Mary had been moved by the letter that her cousin wrote to her from the Tower:
Although my fault be such that but for the goodness and clemency of the Queen, I can have no hop
e of finding pardon … having given ear to those who at the time appeared not only to myself, but also to the great part of this realm to be wise and now have manifested themselves to the contrary, not only to my and their great detriment, but with common disgrace and blame of all, they having with shameful boldness made to blamable and dishonourable an attempt to give to others that which was not theirs … [and my own] lack of prudence … for which I deserve heavy punishment … it being known that the error imputed to me has not been altogether caused by myself. [The Privy Council] … who with unwontd caresses and pleasantness, did me such reverence as was not at all suitable to my state.12
But all hope was lost in the early months of 1554. Mary had been welcomed and accepted as the new queen of England but as negotiations commenced for her marriage to a Spanish prince, rebellion stirred. Thomas Wyatt with James Croft, Peter Carew and Jane’s father, Lord Grey were the key leaders of an uprising that strove to enter London and remove Mary from the throne, replacing her with her half-sister Elizabeth. The rebels marched on the city but were met by cannon and a large force of men rallied after Mary gave a rousing speech in the Guildhall saying ‘we shall give these rebels a short and speedy overthrow’.13 The insurgents retreated to Kingston where Mary’s troops had destroyed the bridge over the Thames. Hastily making repairs so they could cross, Wyatt’s men then marched on to Ludgate where they were overcome.
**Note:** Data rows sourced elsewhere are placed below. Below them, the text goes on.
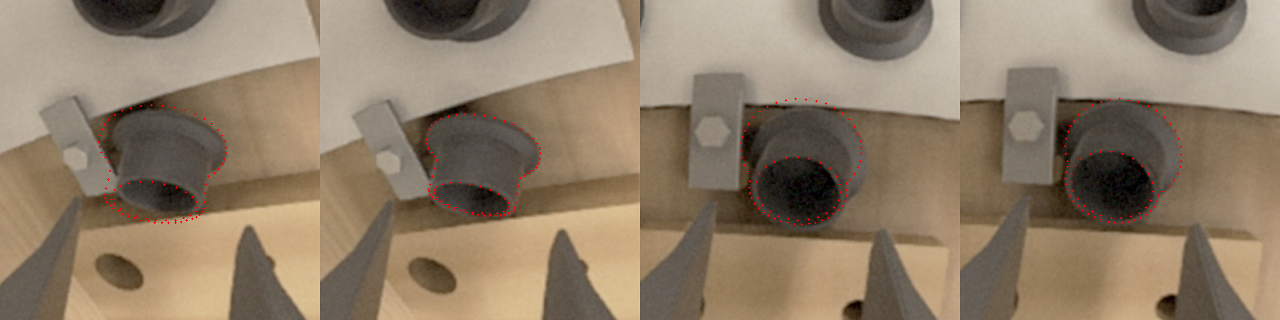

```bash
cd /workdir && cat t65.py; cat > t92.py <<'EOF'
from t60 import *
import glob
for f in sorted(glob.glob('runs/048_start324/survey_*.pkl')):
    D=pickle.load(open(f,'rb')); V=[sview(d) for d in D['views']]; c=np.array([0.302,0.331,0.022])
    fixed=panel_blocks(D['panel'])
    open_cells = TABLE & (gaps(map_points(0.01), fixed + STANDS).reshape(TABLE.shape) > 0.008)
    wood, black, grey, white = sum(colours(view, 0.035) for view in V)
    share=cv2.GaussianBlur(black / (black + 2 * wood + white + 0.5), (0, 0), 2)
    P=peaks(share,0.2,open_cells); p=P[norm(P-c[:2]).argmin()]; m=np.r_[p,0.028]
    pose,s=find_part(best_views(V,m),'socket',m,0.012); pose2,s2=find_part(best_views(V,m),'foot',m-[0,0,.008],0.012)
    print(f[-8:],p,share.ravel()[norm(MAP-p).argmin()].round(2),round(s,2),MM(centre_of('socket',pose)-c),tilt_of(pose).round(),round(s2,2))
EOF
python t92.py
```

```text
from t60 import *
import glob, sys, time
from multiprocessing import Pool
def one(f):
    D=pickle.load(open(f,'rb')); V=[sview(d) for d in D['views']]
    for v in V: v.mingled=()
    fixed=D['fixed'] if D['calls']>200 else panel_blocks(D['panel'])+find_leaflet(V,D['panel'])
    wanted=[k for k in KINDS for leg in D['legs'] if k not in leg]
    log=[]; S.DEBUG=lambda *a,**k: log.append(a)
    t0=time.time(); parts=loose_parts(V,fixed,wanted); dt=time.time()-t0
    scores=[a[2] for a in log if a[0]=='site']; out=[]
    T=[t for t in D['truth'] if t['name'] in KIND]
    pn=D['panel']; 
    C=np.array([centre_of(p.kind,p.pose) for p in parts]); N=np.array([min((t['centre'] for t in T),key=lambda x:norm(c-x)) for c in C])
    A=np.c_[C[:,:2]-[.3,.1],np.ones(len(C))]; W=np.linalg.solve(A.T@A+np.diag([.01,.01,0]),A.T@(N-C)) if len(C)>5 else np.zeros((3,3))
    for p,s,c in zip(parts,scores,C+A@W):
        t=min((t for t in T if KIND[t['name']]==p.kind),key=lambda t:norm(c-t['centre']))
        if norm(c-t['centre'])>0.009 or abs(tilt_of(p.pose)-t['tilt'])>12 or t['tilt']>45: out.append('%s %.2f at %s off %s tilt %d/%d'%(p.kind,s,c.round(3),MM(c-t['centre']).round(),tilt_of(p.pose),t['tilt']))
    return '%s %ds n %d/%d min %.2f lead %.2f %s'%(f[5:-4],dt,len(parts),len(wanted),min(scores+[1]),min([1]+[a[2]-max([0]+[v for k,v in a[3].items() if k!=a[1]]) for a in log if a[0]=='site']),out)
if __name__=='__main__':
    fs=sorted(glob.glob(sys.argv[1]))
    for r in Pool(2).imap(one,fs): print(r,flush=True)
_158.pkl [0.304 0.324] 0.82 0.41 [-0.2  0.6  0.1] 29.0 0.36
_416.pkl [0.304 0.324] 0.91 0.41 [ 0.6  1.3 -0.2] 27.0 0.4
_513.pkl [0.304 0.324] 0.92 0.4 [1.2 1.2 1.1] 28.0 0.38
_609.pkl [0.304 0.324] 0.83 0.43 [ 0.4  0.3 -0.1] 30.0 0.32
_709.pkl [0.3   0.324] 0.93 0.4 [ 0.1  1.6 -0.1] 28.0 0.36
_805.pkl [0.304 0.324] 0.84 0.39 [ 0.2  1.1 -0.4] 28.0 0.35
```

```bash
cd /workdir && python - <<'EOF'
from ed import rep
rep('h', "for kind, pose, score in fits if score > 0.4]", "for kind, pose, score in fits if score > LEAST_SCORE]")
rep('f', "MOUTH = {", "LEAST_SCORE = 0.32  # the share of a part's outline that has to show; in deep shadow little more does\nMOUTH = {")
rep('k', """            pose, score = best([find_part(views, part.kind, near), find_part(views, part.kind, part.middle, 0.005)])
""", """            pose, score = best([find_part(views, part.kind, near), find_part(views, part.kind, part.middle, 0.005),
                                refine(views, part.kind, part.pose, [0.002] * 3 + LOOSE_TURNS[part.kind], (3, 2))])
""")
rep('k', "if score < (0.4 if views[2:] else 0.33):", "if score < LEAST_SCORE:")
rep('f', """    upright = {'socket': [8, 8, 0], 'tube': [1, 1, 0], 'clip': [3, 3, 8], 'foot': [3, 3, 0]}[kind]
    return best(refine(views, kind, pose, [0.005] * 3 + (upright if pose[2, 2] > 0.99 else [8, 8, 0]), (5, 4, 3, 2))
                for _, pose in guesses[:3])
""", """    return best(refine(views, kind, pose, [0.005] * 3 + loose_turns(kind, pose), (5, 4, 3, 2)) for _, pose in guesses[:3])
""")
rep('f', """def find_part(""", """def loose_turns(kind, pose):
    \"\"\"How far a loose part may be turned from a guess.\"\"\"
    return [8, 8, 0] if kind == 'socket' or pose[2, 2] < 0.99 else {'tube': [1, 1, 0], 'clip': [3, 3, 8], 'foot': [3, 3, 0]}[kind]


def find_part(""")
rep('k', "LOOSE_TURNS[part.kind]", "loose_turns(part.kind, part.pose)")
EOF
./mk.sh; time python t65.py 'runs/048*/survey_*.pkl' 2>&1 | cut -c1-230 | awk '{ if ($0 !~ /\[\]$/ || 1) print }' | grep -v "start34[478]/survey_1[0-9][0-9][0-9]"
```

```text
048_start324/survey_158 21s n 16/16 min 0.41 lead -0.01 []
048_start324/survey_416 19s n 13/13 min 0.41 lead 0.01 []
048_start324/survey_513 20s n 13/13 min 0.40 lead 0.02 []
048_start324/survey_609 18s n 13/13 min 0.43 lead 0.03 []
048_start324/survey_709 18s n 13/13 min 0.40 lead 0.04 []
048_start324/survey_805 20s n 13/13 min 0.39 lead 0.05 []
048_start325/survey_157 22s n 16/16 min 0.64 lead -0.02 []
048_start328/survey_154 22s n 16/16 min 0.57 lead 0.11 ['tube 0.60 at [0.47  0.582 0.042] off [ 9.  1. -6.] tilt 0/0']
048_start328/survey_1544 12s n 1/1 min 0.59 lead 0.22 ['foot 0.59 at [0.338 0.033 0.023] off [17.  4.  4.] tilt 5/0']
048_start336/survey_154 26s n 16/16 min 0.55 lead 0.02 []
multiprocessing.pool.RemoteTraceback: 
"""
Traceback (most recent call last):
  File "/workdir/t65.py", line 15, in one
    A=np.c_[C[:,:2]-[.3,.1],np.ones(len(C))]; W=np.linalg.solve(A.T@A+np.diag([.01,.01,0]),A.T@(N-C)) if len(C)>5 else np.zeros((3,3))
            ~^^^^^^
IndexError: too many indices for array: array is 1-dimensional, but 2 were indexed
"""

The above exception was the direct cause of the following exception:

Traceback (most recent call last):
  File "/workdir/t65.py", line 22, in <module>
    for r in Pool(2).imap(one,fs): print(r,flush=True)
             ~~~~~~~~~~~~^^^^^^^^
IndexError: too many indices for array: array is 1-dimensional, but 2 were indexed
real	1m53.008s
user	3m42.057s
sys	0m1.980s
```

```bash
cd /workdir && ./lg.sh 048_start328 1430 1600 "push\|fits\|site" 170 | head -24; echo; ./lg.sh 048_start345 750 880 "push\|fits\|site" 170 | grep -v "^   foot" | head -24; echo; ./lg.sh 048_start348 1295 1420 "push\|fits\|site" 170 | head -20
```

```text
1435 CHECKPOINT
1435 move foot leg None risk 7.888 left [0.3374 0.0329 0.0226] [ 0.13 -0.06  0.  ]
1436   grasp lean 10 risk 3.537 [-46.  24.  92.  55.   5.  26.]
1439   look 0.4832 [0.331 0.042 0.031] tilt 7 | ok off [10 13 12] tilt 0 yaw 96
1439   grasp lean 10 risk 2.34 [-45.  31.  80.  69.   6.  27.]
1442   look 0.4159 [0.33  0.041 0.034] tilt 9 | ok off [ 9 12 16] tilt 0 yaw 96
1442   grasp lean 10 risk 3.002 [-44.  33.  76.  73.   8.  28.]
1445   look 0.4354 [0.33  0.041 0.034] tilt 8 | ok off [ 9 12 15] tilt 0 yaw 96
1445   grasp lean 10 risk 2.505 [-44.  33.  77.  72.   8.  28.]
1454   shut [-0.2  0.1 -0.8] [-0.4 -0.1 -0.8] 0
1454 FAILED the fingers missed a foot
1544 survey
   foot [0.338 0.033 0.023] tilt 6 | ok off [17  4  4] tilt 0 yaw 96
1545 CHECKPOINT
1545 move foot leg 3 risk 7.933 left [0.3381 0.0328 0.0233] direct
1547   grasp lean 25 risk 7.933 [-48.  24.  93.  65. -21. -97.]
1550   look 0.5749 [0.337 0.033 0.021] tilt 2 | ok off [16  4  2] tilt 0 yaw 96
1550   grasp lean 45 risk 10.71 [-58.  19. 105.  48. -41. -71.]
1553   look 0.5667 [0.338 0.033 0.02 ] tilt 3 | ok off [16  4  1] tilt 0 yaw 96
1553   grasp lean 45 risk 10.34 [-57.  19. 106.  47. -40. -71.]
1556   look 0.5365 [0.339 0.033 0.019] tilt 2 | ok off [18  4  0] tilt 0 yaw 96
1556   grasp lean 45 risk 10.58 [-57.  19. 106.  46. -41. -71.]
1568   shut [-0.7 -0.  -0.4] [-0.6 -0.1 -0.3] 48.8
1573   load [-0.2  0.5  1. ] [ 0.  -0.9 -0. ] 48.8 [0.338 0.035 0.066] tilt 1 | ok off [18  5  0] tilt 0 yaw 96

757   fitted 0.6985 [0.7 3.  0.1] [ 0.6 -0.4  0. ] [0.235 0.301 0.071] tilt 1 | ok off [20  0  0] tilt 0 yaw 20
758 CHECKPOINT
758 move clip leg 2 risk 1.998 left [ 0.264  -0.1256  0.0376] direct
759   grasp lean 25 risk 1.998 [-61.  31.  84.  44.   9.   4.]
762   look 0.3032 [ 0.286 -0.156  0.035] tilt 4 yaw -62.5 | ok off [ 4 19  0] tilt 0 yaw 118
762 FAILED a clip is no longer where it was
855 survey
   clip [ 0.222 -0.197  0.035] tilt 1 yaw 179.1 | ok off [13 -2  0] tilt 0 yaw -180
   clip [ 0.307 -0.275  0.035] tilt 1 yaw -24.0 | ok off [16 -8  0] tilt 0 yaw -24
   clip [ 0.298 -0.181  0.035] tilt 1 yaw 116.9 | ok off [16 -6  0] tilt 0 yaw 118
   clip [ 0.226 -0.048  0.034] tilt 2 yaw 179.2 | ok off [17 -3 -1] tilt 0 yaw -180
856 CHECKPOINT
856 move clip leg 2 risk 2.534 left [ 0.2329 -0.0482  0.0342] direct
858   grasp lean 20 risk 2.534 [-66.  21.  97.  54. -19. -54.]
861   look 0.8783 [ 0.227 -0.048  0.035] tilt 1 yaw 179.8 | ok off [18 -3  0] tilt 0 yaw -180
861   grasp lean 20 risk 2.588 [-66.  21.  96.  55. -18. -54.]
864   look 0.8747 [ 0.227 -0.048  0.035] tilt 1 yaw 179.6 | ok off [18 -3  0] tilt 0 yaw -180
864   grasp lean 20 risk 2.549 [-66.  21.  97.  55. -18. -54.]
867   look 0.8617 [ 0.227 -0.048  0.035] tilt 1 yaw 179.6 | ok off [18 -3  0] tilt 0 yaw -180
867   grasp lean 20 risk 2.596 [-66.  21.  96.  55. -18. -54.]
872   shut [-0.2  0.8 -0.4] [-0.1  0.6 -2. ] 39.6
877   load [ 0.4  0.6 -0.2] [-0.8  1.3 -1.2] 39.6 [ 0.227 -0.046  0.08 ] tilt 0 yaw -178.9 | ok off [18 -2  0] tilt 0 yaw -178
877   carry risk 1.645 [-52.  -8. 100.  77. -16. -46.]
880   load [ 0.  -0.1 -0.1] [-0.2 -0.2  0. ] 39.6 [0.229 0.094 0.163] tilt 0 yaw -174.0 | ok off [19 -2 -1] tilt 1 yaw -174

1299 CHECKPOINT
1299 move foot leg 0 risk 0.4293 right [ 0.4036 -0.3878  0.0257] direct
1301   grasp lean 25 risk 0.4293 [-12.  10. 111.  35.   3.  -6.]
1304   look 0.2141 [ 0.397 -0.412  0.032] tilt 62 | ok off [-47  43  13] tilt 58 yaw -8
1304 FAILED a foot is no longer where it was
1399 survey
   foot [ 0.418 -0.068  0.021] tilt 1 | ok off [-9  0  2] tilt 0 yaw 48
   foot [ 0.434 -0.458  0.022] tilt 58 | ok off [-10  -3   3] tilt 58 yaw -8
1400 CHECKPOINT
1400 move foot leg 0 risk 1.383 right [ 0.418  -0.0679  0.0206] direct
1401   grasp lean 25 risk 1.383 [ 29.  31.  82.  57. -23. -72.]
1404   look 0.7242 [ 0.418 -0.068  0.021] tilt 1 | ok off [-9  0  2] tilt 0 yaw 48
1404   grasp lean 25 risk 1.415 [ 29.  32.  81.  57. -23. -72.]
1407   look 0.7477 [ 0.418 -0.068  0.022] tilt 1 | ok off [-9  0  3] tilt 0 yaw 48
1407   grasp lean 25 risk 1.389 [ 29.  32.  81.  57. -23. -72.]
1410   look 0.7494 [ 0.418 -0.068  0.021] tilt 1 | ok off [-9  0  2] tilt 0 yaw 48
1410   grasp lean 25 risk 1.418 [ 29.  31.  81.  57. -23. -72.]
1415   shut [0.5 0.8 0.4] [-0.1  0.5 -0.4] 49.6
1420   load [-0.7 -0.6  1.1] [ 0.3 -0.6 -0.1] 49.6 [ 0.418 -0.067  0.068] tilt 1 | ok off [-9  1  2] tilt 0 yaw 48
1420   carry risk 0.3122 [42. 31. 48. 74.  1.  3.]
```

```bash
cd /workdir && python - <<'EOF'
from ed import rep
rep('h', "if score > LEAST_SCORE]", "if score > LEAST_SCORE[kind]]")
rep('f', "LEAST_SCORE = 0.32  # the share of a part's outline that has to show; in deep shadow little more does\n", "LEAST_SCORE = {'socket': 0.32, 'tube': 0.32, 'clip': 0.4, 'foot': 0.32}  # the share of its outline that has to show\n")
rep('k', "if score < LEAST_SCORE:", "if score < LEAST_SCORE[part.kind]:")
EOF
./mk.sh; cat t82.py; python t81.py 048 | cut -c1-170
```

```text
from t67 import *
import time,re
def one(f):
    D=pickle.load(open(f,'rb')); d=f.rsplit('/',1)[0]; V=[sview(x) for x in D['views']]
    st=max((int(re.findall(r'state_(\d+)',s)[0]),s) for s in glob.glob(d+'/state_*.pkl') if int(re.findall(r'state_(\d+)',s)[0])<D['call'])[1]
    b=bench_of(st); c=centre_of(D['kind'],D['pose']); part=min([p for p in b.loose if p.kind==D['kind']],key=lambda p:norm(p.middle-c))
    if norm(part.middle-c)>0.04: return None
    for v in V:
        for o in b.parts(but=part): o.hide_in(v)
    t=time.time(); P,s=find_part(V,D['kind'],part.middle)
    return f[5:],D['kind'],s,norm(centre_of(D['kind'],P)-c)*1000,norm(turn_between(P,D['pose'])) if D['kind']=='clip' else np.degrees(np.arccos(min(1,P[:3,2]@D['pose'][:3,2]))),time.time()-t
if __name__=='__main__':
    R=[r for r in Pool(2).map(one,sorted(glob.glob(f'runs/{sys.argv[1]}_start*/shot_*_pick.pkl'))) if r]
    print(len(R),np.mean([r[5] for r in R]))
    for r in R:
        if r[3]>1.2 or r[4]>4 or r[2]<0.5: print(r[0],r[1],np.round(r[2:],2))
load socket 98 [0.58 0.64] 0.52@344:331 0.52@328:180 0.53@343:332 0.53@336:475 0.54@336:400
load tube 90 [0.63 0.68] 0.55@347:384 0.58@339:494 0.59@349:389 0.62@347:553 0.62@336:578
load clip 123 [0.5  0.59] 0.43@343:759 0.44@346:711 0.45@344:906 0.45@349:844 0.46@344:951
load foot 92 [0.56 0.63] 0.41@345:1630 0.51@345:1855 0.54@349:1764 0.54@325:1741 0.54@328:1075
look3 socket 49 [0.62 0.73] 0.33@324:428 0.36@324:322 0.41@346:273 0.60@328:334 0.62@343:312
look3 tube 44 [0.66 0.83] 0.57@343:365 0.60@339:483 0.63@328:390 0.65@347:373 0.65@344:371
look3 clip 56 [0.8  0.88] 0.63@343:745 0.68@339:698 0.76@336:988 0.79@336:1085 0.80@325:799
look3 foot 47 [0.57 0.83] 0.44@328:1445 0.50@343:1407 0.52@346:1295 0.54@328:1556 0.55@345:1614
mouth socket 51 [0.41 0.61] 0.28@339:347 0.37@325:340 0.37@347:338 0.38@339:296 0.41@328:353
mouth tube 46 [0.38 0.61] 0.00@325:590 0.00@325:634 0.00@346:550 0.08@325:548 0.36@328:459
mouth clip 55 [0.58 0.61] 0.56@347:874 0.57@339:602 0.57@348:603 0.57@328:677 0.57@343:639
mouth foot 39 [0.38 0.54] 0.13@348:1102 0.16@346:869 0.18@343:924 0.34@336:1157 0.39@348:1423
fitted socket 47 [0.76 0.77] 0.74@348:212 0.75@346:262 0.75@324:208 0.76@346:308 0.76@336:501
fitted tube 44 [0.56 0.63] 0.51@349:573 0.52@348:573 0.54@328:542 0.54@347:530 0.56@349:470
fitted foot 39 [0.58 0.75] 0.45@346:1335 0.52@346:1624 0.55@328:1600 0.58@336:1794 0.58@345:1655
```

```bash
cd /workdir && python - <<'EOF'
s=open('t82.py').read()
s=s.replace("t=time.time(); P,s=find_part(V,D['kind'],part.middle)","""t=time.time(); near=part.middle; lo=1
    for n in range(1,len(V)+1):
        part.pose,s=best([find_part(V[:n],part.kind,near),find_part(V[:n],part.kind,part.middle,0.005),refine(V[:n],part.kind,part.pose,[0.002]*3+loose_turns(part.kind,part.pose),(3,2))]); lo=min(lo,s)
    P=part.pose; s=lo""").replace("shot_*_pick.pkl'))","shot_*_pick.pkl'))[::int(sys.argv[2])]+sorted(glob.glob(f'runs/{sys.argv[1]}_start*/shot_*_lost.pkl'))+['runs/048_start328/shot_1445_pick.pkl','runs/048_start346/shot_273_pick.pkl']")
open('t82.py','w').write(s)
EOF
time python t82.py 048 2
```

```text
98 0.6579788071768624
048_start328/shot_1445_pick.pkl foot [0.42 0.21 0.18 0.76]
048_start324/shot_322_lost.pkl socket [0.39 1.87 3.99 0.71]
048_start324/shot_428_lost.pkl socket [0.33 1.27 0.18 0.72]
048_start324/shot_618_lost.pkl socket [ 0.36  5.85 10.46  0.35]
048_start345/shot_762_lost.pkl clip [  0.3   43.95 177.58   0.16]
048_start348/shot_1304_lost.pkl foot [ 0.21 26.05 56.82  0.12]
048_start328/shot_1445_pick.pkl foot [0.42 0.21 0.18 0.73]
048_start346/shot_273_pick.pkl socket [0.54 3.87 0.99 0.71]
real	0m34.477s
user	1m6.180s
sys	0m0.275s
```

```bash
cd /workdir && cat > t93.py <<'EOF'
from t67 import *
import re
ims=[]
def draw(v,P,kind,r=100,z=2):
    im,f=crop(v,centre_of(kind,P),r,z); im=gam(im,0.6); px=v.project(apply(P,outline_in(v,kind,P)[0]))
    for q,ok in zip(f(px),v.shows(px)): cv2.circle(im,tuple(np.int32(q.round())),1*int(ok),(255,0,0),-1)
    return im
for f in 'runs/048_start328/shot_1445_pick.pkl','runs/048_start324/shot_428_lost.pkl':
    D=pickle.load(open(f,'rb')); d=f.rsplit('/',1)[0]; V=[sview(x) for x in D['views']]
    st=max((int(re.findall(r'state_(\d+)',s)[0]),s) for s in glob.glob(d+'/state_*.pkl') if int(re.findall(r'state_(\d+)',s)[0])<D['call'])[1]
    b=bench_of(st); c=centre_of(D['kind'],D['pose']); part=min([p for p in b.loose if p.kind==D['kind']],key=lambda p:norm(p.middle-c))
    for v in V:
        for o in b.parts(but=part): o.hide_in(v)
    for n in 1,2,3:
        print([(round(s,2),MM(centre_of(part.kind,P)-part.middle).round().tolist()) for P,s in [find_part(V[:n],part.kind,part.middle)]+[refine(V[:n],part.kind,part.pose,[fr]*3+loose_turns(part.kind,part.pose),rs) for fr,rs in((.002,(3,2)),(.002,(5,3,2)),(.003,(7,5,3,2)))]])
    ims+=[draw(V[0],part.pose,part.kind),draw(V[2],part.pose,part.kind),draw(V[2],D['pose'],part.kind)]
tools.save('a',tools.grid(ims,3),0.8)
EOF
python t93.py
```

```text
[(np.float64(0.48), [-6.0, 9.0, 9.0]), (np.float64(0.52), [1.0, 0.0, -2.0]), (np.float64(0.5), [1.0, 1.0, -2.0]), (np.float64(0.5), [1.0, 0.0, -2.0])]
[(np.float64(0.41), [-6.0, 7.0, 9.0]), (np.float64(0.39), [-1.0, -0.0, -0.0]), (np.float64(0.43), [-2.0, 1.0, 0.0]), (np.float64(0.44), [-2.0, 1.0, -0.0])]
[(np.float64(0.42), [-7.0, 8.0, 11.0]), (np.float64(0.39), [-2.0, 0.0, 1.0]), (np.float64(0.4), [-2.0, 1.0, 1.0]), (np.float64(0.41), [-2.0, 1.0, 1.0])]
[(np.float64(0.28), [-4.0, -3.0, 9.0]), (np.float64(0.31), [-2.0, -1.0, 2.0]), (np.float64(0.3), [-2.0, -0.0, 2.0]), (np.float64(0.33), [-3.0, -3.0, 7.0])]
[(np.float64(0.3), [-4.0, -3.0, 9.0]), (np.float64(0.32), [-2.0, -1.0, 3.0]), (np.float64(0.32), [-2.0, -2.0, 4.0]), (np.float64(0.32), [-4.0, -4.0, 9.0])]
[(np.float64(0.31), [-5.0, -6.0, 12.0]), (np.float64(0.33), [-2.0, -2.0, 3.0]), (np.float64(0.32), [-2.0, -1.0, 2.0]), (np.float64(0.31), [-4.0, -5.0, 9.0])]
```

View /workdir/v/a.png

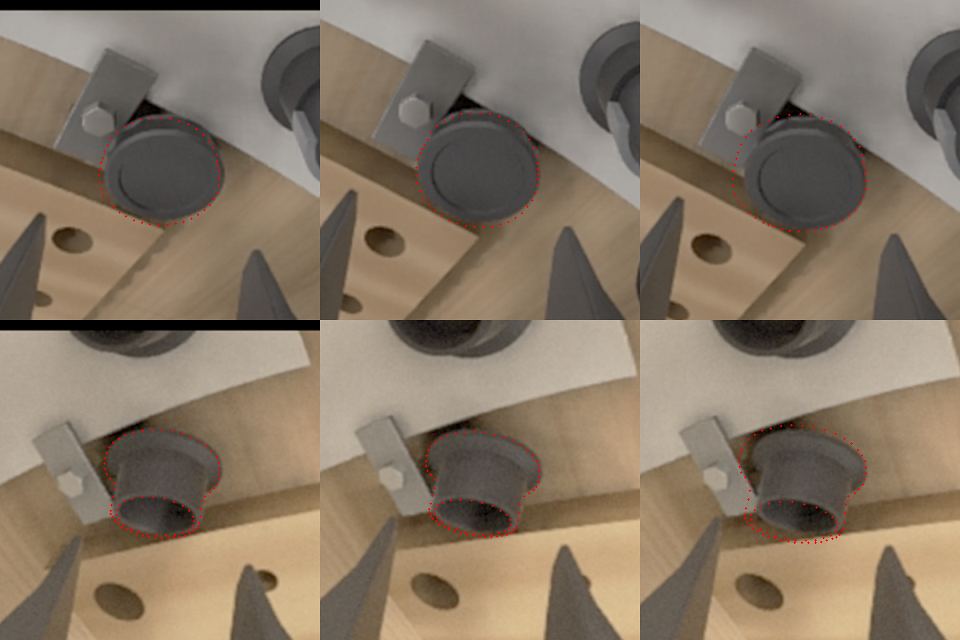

Although Jane and her husband had played no part in Wyatt’s rebellion, Mary knew that they posed a continual danger to her reign. It had been rumoured that during the uprising Jane’s father had declared her the true queen again and if others felt the same they would rally to her cause. Jane posed a constant threat and one that Mary, although she had wished for a better solution, now had to eradicate.